Measuring battery degradation

Over the course of your asset’s lifetime, measuring battery degradation will be crucial to you being an ‘informed operator’ and especially important if battery degradation forms part of your cell warranty contract. With extended warranties now being offered of up to 15 years duration, regular measurements are vital. In some cases, battery degradation tests can determine whether an OEM must replace equipment or pay compensation (£££), so the testing regime must be agreed to upfront and written into the contract.
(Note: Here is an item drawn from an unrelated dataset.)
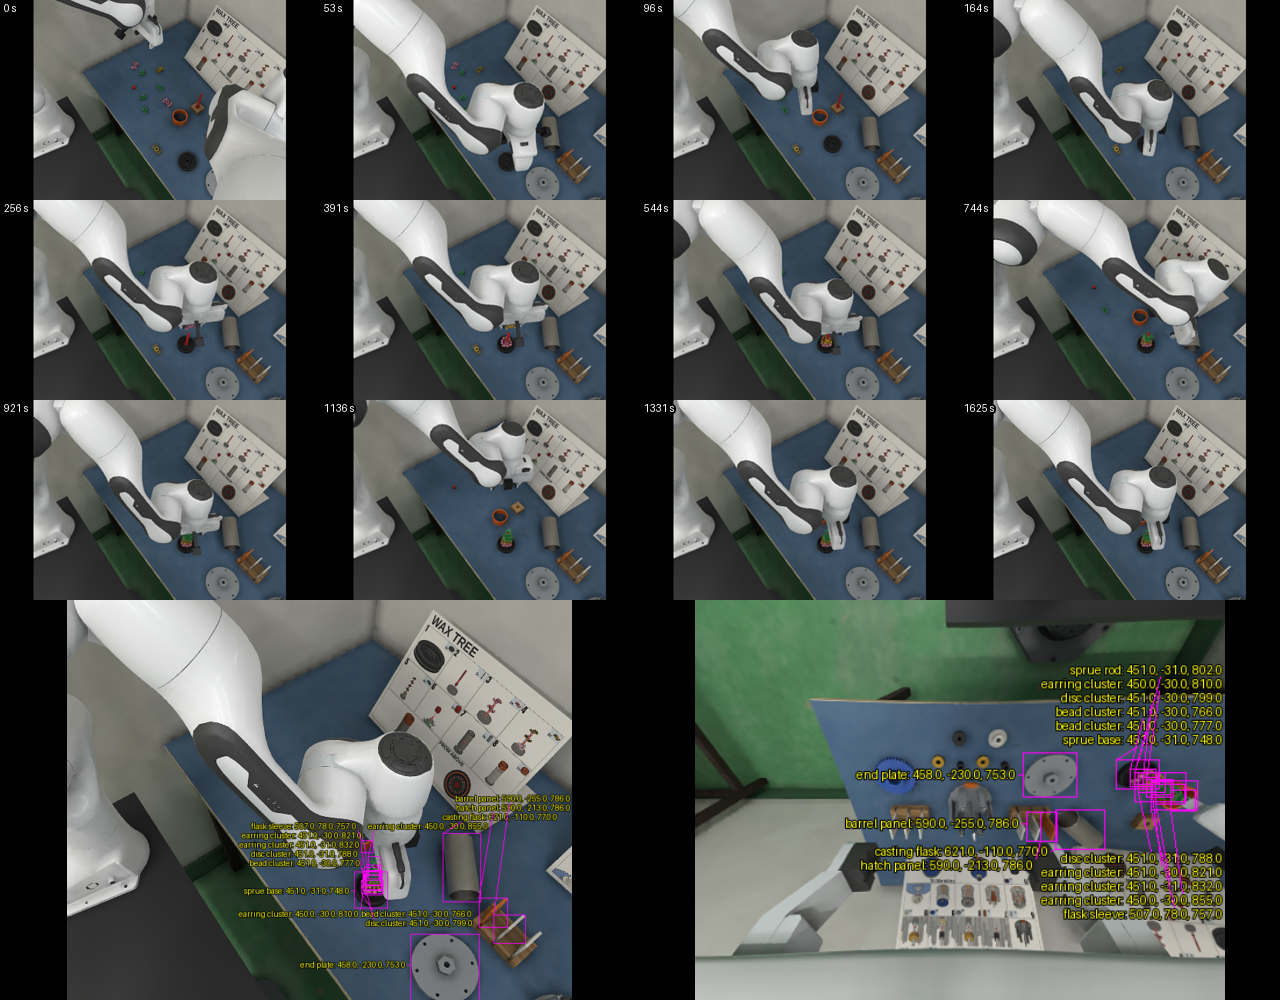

The most comprehensive way to measure battery degradation is to complete an energy capacity test. The system is charged to 100% SoC and then discharged continuously at a set power until 0% SoC is reached (i.e. 1-hour discharge at rated power from 100%-0% SoC). This is a fantastic test of performance because it’s incredibly ‘vigorous, which will also test the ancillary services (such as cooling). However, these tests themselves will cause some battery degradation (imagine picking your car up from an MOT to find it has an extra 1000 miles on the clock). To reduce these tests' stress, some OEMs advise administering this test as under 50% rated power or less or restricting the SoC levels (i.e. discharge from 80%-20% SoC and extrapolate). The jury’s out.